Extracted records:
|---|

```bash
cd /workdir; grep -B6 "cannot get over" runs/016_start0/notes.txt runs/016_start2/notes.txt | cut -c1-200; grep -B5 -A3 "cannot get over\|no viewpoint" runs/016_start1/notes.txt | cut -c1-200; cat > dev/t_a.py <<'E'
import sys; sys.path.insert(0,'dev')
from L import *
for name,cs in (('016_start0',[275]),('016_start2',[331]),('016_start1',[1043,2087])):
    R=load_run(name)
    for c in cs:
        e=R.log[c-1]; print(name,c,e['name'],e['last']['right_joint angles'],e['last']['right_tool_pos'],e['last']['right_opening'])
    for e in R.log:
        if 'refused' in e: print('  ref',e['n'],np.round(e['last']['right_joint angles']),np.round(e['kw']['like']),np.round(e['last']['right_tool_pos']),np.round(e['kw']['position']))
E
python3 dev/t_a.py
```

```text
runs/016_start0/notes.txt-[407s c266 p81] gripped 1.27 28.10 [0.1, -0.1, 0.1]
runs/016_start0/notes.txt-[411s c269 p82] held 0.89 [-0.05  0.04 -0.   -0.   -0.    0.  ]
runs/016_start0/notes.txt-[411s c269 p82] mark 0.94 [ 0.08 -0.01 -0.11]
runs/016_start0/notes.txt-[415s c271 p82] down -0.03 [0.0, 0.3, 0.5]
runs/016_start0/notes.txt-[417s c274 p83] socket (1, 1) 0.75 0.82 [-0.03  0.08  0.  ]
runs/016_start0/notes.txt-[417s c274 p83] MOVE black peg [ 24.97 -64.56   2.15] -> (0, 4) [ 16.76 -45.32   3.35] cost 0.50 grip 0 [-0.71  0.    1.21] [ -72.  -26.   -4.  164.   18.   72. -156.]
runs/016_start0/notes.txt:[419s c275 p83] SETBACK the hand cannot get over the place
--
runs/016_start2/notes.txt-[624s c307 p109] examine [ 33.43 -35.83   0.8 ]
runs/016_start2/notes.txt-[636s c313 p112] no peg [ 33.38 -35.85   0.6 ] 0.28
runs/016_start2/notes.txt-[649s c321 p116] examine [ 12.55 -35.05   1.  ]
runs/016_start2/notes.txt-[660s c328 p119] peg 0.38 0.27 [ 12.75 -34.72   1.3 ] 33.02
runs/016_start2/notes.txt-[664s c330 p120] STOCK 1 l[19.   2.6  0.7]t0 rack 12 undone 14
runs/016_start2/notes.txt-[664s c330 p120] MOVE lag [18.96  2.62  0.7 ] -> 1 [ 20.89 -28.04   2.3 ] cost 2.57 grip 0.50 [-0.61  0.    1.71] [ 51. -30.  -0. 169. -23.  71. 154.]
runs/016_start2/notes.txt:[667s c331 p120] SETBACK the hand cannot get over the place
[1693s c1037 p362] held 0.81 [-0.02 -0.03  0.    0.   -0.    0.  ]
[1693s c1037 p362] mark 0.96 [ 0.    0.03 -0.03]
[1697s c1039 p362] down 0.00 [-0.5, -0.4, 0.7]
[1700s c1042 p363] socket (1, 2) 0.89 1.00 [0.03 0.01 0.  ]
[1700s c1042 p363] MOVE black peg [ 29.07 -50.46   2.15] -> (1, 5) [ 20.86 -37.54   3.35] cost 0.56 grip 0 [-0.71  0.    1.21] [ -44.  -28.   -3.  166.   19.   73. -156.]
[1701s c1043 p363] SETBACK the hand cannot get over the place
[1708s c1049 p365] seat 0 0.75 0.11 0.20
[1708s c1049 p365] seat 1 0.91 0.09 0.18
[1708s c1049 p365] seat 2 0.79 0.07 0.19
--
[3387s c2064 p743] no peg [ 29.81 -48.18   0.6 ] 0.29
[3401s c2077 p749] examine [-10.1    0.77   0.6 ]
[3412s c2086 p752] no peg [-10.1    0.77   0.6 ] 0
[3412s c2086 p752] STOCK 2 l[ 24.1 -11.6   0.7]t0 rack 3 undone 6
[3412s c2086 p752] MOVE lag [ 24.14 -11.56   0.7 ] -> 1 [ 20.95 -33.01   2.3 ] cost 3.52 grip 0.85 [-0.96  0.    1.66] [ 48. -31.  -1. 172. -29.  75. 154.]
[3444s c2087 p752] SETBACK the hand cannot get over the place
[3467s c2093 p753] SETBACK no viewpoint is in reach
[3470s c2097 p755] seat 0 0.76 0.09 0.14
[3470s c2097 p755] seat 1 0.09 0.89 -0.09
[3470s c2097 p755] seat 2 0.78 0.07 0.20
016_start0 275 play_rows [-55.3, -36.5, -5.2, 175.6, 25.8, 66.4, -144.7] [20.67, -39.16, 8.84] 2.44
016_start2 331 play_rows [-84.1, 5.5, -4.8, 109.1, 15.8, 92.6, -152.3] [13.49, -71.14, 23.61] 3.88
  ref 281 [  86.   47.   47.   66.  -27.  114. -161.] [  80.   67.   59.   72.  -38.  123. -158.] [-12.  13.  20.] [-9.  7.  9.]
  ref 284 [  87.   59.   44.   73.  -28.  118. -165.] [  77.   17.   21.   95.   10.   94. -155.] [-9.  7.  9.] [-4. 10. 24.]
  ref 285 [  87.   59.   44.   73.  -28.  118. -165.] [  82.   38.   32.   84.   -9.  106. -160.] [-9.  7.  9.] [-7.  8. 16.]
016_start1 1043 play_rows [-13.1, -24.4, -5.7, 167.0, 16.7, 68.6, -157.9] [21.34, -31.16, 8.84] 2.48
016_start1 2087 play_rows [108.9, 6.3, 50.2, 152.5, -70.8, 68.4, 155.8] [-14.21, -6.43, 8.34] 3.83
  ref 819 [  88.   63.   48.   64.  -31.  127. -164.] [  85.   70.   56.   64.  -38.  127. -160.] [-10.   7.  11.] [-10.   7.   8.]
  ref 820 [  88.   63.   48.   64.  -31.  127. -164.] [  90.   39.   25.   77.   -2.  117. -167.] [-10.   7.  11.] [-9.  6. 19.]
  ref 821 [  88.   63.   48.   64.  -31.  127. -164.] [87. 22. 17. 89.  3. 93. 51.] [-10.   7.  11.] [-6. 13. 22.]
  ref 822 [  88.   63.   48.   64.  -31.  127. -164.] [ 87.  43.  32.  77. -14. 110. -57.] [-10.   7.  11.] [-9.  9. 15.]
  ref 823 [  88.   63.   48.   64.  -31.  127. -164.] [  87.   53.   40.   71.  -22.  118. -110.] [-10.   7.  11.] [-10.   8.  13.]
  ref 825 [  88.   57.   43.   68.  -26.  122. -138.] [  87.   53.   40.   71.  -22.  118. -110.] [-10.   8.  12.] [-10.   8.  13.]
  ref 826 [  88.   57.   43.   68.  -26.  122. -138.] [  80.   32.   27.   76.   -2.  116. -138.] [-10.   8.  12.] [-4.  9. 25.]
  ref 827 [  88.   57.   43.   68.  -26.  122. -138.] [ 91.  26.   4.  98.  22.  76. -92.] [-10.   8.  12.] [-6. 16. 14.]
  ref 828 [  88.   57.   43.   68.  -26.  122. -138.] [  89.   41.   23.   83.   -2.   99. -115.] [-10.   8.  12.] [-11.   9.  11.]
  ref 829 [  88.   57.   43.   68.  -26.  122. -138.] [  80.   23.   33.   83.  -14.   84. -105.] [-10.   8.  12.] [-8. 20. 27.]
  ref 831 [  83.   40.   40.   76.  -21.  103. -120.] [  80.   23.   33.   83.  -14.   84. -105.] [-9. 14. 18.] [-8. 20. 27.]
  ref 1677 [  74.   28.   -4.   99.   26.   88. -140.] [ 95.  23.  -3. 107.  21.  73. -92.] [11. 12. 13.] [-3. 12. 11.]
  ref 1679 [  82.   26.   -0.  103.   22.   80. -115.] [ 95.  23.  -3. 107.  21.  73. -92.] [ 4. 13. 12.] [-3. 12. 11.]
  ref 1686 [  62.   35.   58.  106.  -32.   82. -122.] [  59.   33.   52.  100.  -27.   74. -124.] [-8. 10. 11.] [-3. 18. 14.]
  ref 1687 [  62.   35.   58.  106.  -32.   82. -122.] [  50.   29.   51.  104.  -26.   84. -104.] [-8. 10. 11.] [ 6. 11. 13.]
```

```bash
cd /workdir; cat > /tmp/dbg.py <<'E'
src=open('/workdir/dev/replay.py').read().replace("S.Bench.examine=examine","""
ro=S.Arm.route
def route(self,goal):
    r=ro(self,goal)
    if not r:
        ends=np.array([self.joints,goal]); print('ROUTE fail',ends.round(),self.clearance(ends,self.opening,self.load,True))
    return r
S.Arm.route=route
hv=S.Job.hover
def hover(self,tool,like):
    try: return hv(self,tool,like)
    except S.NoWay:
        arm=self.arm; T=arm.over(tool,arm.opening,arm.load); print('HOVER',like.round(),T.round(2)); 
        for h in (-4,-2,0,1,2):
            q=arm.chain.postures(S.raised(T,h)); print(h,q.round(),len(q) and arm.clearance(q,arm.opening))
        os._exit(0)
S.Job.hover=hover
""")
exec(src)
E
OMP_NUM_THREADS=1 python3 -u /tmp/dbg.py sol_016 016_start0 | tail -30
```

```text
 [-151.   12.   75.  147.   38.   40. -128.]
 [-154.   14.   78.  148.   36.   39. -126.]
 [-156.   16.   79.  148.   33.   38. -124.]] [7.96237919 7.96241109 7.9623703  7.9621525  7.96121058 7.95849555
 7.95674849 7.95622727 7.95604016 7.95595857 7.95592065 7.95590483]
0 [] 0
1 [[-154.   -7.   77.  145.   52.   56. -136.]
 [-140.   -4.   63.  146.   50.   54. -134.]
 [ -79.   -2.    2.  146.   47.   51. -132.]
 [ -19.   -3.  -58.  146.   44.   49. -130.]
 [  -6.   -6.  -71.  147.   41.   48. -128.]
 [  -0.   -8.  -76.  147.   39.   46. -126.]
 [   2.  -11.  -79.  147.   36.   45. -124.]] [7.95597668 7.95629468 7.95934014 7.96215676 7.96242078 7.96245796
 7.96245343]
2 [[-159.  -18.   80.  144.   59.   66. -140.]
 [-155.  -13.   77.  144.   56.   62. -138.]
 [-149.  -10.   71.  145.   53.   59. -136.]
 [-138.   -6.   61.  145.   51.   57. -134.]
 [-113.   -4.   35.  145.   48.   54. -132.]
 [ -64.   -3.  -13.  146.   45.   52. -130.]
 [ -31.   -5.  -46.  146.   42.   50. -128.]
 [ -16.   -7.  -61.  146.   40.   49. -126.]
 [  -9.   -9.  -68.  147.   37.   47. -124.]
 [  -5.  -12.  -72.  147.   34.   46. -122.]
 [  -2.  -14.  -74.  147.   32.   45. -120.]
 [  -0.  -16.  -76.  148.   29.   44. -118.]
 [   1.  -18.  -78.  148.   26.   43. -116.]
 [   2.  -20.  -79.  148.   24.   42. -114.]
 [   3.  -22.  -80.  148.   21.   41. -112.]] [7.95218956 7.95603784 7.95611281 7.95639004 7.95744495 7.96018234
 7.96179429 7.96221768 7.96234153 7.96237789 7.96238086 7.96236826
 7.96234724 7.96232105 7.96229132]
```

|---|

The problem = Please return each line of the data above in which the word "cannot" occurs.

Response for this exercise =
cd /workdir; grep -B6 "cannot get over" runs/016_start0/notes.txt runs/016_start2/notes.txt | cut -c1-200; grep -B5 -A3 "cannot get over\|no viewpoint" runs/016_start1/notes.txt | cut -c1-200; cat > dev/t_a.py <<'E'
runs/016_start0/notes.txt:[419s c275 p83] SETBACK the hand cannot get over the place
runs/016_start2/notes.txt:[667s c331 p120] SETBACK the hand cannot get over the place
[1701s c1043 p363] SETBACK the hand cannot get over the place
[3444s c2087 p752] SETBACK the hand cannot get over the place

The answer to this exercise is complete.